Abstract

Robert Redford’s 1992 film A River Runs Through it, based on the autobiographical novella by Norman Maclean, tells the story of the two sons of a Presbyterian minister growing up in Montana in the 1920s. The boys are very different: the one studious, the other irrepressibly rebellious. But, with their father, they share a love of fishing, and of each other. Towards the end of the film, the older boy, the narrator, describes the slow process of his father’s coming to terms with the death of his younger son, Paul. When every question has been asked about the events surrounding his brother’s death, the older son says, ‘maybe all I really knew about Paul is that he was a good fisherman’. His father replies: ‘You know more than that. He was beautiful.’ Later, when the older boy has a family of his own, he hears his father preaching and knows that Paul is in his mind: ‘It is those we live with and should know who elude us, but we can still love them. We can love completely without complete understanding.’
My son is 18 today. Returning in memory to the day he was born I find I can quite easily retrieve the unexpected emotions that swept over me on first seeing him. In advance of his birth we shortlisted names; but he suited none. Perhaps we had imagined our child would be an extension of our ourselves, but minutes old, resting in his mother’s arms wearing a cheerful grin he has always had, he was quite other. From that first moment he has always been strangely and confidently himself. And so, we gave him another name that seemed to suit him better, as if he had chosen it. For 18 years I have watched him grow, eating, playing, walking with him, listening to him (he talks a lot), being surprised when I thought to have him figured out, laughing when I intended to be angry. He looks like me at his age. His mannerisms and gestures, many by nurture or nature my own, seem familiar, but the familiarity is all illusion. He is what he always was, wondrously, mysteriously elusive, completely my son, yet all himself. Yes: it is the ones closest to us who are most mysterious, those with whom we share our lives that we love most completely, yet without complete understanding.

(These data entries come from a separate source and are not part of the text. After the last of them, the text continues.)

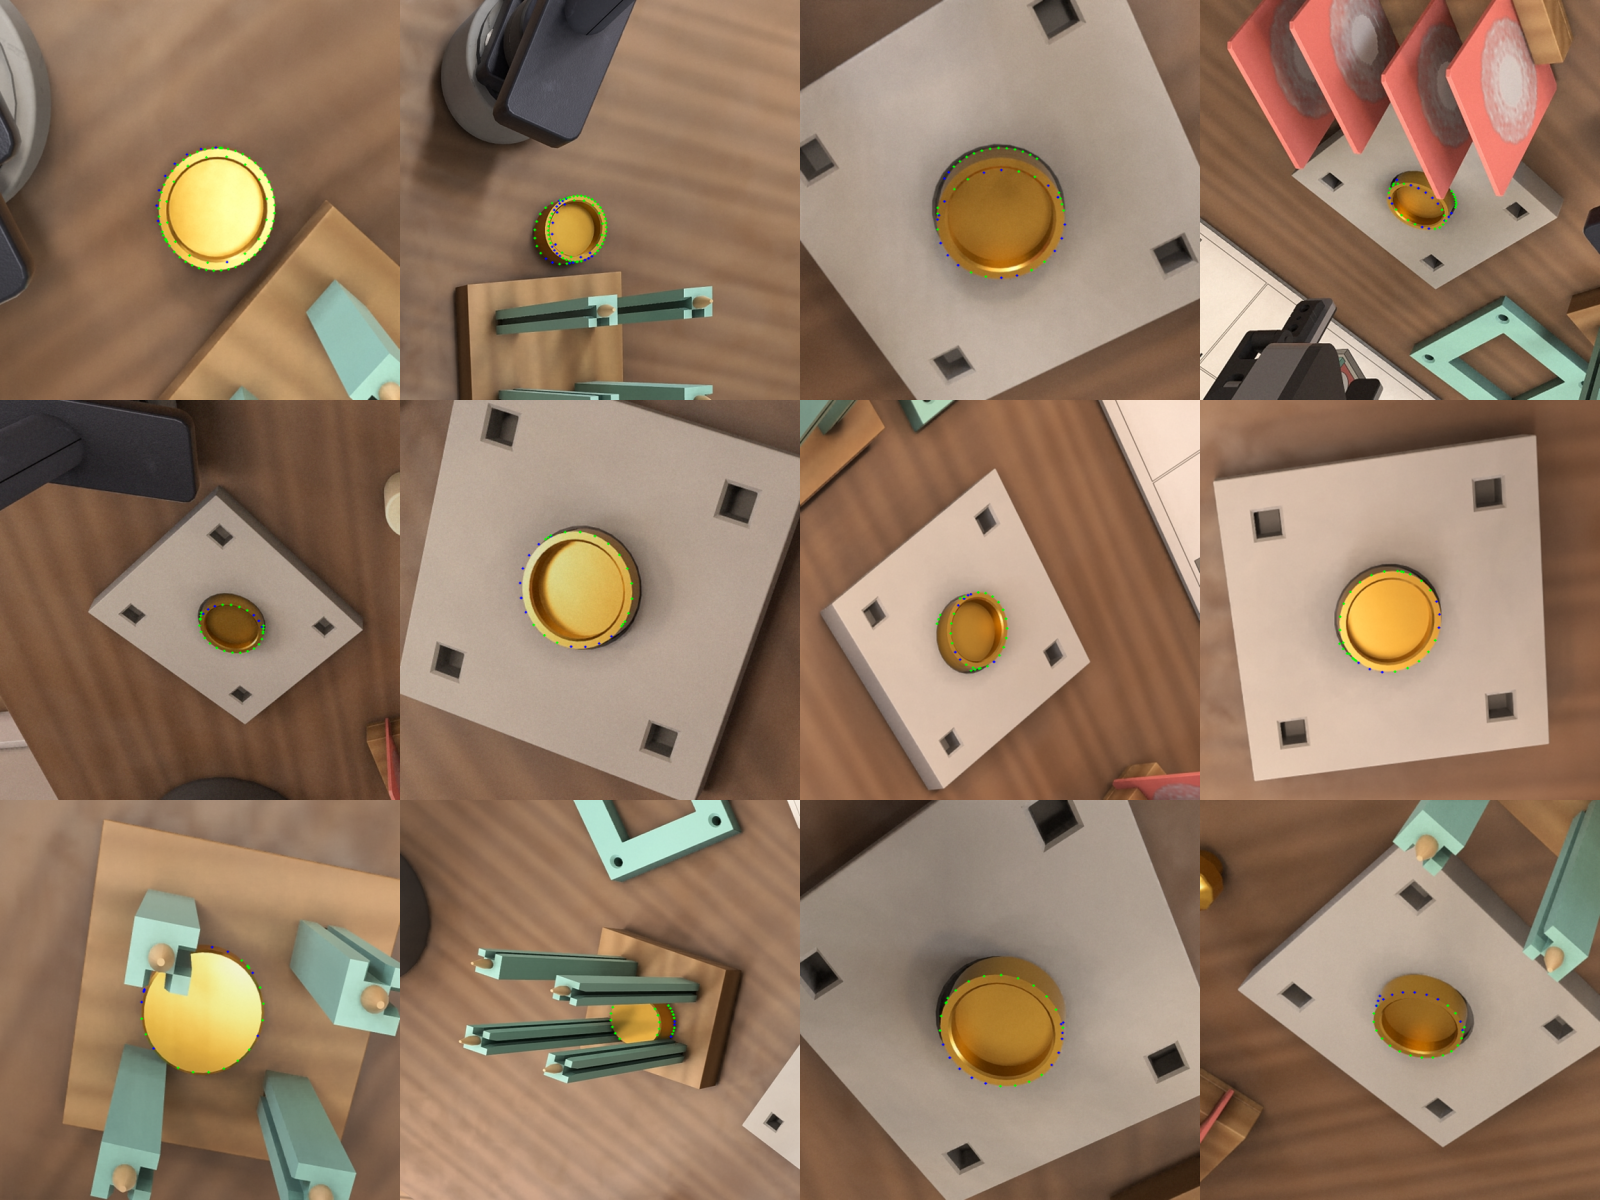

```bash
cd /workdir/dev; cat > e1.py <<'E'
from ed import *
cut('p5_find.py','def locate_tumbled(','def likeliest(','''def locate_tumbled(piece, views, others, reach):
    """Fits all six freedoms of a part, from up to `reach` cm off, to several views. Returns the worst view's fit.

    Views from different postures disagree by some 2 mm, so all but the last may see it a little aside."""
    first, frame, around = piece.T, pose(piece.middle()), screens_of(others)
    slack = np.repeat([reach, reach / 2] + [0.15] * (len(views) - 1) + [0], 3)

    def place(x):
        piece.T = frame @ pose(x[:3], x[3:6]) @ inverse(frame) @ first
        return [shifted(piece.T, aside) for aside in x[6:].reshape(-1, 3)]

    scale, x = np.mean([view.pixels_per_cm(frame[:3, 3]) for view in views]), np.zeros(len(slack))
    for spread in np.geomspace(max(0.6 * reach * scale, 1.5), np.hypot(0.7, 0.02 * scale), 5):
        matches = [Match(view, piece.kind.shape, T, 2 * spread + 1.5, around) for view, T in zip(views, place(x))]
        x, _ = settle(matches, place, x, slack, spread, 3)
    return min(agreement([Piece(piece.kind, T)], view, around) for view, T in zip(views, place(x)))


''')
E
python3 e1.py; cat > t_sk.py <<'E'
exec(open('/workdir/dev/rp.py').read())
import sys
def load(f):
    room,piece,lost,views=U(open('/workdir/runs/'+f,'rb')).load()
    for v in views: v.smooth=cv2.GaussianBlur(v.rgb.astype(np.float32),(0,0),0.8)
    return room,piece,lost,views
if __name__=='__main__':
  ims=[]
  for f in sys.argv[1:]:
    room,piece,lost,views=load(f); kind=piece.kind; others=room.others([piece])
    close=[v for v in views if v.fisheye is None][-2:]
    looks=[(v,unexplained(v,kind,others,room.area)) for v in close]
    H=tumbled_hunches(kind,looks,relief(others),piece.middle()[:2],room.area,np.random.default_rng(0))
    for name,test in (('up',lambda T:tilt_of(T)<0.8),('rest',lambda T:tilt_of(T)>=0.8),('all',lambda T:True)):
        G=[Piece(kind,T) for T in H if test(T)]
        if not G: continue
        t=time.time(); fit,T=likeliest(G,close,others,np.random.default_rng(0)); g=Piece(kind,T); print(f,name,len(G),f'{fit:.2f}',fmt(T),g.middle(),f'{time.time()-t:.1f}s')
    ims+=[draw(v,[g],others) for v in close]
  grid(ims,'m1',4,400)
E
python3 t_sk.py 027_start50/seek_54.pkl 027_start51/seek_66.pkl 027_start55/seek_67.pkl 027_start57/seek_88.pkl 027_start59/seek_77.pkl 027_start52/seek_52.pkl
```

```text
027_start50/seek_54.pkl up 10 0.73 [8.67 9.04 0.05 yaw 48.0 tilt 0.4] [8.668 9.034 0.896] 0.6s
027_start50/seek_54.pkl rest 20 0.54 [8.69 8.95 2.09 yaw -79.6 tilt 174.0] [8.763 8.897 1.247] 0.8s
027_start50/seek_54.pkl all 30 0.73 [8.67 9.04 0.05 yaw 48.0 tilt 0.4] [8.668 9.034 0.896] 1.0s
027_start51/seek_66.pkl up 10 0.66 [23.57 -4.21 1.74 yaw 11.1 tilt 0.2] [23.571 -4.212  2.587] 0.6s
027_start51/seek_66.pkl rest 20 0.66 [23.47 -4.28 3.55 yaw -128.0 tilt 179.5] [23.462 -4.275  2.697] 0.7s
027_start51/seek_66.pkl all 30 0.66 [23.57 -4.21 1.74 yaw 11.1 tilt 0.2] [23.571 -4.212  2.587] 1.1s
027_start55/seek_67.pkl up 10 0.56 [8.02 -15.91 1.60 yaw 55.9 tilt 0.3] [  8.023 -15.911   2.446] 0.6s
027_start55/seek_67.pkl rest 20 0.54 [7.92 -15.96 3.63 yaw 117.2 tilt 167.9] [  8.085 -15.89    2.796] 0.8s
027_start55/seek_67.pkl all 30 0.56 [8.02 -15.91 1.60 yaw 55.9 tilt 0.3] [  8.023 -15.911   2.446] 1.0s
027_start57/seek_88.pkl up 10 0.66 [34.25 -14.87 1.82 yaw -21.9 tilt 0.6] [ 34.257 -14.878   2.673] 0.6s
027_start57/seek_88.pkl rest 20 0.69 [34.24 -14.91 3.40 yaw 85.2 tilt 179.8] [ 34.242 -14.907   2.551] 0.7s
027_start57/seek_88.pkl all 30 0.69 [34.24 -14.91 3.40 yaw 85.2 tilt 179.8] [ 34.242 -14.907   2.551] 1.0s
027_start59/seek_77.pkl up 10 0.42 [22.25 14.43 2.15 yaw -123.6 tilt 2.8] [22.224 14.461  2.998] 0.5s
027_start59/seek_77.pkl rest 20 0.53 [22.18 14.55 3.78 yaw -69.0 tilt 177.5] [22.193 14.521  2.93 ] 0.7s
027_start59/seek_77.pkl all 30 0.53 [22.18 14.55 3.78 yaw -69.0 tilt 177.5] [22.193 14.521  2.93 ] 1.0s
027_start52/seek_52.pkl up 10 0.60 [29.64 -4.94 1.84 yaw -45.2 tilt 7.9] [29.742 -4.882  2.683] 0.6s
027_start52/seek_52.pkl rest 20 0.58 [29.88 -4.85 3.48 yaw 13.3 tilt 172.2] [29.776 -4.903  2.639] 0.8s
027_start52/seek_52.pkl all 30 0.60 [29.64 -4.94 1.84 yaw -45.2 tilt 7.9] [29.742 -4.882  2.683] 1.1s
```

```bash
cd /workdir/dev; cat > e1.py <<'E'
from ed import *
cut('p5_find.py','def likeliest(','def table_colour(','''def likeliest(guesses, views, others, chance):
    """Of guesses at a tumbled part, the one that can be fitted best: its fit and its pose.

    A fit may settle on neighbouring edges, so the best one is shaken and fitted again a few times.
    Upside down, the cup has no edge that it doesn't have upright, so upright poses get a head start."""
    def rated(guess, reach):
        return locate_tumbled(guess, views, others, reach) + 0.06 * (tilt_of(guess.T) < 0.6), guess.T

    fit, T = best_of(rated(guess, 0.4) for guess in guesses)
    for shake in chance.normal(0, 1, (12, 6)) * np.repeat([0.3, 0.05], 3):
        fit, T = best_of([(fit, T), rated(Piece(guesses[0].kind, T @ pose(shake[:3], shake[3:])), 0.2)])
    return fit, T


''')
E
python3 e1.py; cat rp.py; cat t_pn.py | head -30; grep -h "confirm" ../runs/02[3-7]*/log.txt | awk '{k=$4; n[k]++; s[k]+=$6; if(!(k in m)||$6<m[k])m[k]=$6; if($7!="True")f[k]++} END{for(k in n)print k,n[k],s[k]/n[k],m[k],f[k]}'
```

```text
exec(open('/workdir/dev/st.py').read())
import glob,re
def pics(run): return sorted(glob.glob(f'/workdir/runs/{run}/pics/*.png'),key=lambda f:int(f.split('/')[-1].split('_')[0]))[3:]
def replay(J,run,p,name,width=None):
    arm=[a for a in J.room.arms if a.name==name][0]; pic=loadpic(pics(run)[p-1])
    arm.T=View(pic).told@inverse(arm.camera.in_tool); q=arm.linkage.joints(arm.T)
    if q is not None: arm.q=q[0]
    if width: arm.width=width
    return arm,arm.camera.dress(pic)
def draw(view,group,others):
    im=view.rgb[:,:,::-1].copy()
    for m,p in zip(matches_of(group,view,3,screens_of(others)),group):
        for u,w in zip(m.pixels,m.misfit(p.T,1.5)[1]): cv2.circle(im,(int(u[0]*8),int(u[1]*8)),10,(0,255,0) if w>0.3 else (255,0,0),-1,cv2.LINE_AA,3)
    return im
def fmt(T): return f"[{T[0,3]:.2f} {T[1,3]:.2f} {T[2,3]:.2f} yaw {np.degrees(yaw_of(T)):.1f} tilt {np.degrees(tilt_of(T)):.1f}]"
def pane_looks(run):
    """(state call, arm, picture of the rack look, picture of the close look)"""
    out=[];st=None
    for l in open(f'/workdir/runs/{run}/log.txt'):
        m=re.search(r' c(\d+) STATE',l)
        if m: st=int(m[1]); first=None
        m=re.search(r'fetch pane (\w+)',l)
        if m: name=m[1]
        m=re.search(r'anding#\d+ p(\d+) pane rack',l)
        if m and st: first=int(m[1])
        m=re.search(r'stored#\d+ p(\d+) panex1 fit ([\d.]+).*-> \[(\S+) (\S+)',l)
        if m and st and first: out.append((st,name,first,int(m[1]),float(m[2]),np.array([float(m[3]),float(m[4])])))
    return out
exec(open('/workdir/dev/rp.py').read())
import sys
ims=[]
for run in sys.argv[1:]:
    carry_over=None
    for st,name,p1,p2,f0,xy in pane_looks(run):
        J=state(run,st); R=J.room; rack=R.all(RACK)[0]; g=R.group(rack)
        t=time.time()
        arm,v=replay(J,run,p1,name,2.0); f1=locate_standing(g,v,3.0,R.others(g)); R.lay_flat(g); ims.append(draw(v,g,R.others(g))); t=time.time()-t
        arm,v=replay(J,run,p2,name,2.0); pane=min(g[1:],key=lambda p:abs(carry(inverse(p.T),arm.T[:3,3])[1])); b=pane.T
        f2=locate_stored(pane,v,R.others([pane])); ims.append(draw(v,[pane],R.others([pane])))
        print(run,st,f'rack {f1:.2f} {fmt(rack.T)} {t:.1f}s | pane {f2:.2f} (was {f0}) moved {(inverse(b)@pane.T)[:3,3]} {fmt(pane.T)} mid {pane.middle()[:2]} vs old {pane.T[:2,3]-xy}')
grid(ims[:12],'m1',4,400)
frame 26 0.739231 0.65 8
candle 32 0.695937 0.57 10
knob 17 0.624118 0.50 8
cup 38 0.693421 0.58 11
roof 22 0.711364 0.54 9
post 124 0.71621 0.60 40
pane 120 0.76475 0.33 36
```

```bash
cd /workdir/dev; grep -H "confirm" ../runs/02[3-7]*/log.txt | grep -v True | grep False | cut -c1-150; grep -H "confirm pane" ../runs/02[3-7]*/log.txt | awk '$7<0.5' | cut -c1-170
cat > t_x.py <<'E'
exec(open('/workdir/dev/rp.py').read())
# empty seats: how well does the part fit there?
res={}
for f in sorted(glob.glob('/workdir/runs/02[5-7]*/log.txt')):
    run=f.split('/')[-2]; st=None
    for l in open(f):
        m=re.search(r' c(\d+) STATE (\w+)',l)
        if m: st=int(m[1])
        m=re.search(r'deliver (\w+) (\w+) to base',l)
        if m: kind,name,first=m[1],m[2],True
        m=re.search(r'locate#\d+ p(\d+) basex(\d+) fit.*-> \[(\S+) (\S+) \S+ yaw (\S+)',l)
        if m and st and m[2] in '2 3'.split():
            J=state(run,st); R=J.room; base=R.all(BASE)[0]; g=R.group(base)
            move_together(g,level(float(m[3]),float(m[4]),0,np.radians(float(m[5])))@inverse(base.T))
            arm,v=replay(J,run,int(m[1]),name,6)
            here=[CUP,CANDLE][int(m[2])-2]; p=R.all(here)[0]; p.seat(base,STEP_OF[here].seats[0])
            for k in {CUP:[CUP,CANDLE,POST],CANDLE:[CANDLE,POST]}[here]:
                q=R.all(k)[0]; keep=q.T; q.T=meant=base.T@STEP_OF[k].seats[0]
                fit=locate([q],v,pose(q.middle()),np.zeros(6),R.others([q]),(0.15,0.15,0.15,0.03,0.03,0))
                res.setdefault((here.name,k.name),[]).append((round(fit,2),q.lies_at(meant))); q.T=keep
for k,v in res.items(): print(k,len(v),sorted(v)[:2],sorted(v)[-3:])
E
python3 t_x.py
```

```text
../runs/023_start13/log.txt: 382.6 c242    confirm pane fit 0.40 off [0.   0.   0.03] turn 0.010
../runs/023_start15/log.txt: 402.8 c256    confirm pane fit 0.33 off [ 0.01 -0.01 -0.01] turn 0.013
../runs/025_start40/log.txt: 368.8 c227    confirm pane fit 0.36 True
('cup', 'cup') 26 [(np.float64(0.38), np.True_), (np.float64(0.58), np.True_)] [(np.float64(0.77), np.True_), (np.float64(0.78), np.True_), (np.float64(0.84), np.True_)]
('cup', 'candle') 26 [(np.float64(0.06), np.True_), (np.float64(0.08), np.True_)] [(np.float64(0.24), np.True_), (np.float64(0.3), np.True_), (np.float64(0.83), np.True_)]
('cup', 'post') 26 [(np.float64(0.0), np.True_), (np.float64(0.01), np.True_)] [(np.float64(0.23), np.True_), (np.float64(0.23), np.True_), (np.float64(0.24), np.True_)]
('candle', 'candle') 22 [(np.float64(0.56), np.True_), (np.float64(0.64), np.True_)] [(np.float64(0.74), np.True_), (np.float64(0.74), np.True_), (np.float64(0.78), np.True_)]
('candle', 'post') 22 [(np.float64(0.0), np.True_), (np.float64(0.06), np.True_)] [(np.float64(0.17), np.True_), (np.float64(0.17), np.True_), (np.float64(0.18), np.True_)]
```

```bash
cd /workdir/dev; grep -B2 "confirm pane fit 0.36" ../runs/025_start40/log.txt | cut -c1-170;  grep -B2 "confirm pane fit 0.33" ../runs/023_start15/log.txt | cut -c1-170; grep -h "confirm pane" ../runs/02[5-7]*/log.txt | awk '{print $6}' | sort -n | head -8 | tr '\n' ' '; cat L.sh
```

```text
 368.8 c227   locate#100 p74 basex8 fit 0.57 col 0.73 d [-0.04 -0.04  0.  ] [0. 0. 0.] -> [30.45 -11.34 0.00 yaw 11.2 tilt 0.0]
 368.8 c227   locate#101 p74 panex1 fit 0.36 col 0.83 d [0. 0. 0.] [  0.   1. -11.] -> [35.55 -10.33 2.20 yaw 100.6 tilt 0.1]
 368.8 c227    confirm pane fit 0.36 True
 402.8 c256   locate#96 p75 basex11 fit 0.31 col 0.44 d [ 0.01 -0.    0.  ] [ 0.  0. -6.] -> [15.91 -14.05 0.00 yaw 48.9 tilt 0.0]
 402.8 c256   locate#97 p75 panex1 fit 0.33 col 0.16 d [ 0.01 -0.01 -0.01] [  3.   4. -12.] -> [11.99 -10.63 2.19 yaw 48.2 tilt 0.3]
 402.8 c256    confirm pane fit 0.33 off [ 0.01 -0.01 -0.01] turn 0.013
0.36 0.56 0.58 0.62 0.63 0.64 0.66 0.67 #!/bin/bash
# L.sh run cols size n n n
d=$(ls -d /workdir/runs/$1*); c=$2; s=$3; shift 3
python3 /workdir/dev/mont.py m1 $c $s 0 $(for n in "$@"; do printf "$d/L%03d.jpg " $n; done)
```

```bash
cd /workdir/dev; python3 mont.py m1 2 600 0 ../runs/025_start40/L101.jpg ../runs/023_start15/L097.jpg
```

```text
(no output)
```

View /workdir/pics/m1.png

It is tempting for preachers to approach Trinity Sunday as an apologetic challenge. ‘How can I explain this complex doctrine in ways that everyone can understand?’ There is nothing wrong with rigorous theological reasoning, but the theologian and the preacher who aim ultimately to offer an explanation of God are bound to fail because, as the writer of Isaiah 40 grasped perfectly, the Lord’s ‘understanding is unsearchable’. Even Karl Barth, the modern theologian most responsible for putting the doctrine of the Trinity back on the theological agenda, knew that ‘Theology means rational wrestling with the mystery [of the Trinity. . .]. But all rational wrestling with this mystery, the more serious it is, can lead only to its fresh and authentic interpretation and manifestation as a mystery’ [emphasis mine: CD I/1, 368]. But mystery is not failure, because we can love completely without complete understanding. This is true of those nearest to us. It is truer still of our love of God.
This insight is not my own. In May 1934 Dietrich Bonhoeffer said in his Trinity Sunday sermon that mystery does not mean simply not knowing something. The greatest mystery is not the most distant star; to the contrary, the closer something is to us, the better we know it, the more mysterious it becomes to us. The person farthest away from us is not the most mysterious to us, but rather the neighbour [. . .] the very deepest mystery is when two persons grow so close to one another that they love each other’ (sermon preached May 27th, 1934).
The Lord is mysterious. Only he held the seas in the palms of his hands and weighed mountains in the scales. Who taught him? No one. Mighty nations are as dust to the Lord. Yet he makes himself known. Even the strength of the young will fail, but ‘the Lord shall renew their strength, they shall mount up with wings like eagles’. The God of Isaiah is the same God as the God of the Psalmist, who set his glory above the heavens, and yet, in his graciousness, has made human beings ‘a little lower than God, and crowned them with glory and honour’.
Jesus too makes himself to be known, meeting his disciples in the place to which he has directed their steps, directing them to make disciples of all nations, just as he has made them disciples. And in what does that ‘discipling’ consist? In ‘baptizing them in the name of the Father and of the Son and of the Holy Spirit’, the One name of the One God in its threefold iteration. Making disciples means no more or less than naming God with the name he has named himself. To teach obedience to that same teaching Jesus has given them is to teach this name, this God, who is not one God among many, but the only God. To receive this name is not merely an act of the mind, though it is that too; it is an act of the will and the heart. To receive this name in baptism is to be received into this God’s loving embrace. To receive this name—Father, Son and Holy Spirit—is not merely to know God, but to love God completely without complete understanding. To receive this name is to receive blessing. For this reason, Paul, himself without full understanding, closes his second letter to the saints in Corinth with a blessing in this name: ‘The grace of the Lord Jesus Christ, the love of God, and the communion of the Holy Spirit be with all of you’. Amen!